Akhirnya 2014, ia kembali mencalonkan diri. Kali ini tentu dengan banyak strategi dan memanfaatkan jaringan organisasi dan pertemanan. “Alhamdulillah, berhasil mendapatkan suara banyak dan berhasil menjadi Anggota DPRD Kendal,” tuturnya.
Kariernya di politik terus naik. Dari kader, ia kemudian dipercaya sebagai Sekretaris DPC PKB. Saat ini suami dari Af’idatul Budur AH ini, menjabat sebagai Ketua DPC PKB. Bahkan selama ia menjabat, PKB Kendal berhasil mencetak sejarah dengan mendapatkan suara dan kursi terbanyak di DPRD Kendal.
Makmun mengaku, tidak memiliki latar belakang sebagai politikus. Bahkan keluarga besarnya adalah seorang petani. “Tapi pengalaman selama aktif berorganisasi mengantarkan saya bisa sampai sejauh ini,” jelasnya.
Menurutnya, dari pengalaman inilah sangat penting berorganisasi. Sebab selain mendapatkan banyak ilmu dan pengalaman, ia juga mendapatkan jaringan luas.

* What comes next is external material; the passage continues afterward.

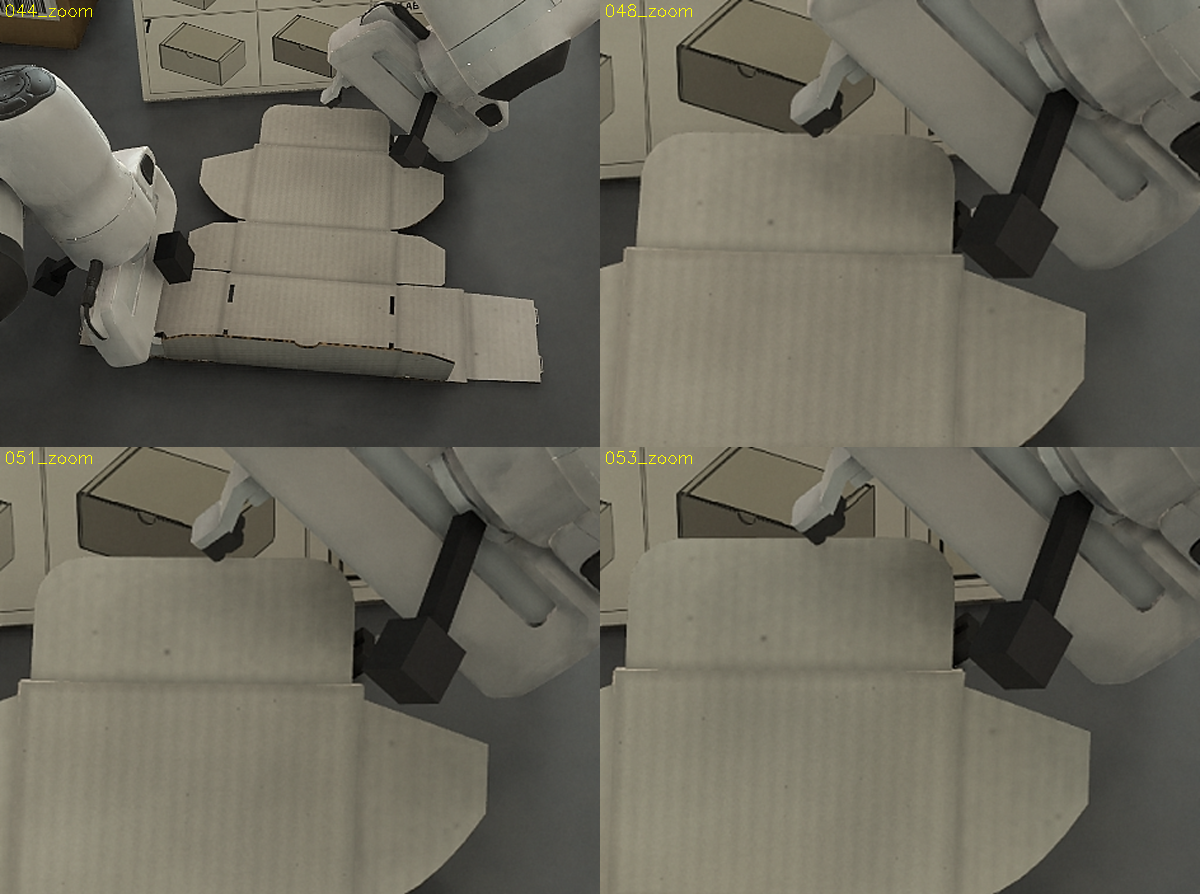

Tentunya sebagai politisi butuh hal itu.
Baginya, politik haruslah dimaknasi positif. Sebagai upaya untuk menciptakan kesejahteraan masyarakat. Sebab di politik bisa mewarnai kebijakan. “Persoalan adanya stigma buruk seorang politisi, menurut saya itu pribadi masing-masing atau oknum lah,” tegasnya.
Dengan menjadi Anggota DPRD, ia bisa mengawal pembentukan perda, perbup dan lainnya yang menjadi bagian pemerintah daerah. Sehingga kebijakan yang dibuat pemerintah bisa tepat sasaran dan dirasakan masyarakat.
Sukses Lahirkan Perda Pesantren
Salah satu kebijakan Muhammad Makmun selama menjabat sebagai Pimpinan DPRD Kendal, ia berhasil meloloskan Peraturan Daerah (Perda) tentang Pondok Pesantren. Perda tersebut digagas oleh PKB.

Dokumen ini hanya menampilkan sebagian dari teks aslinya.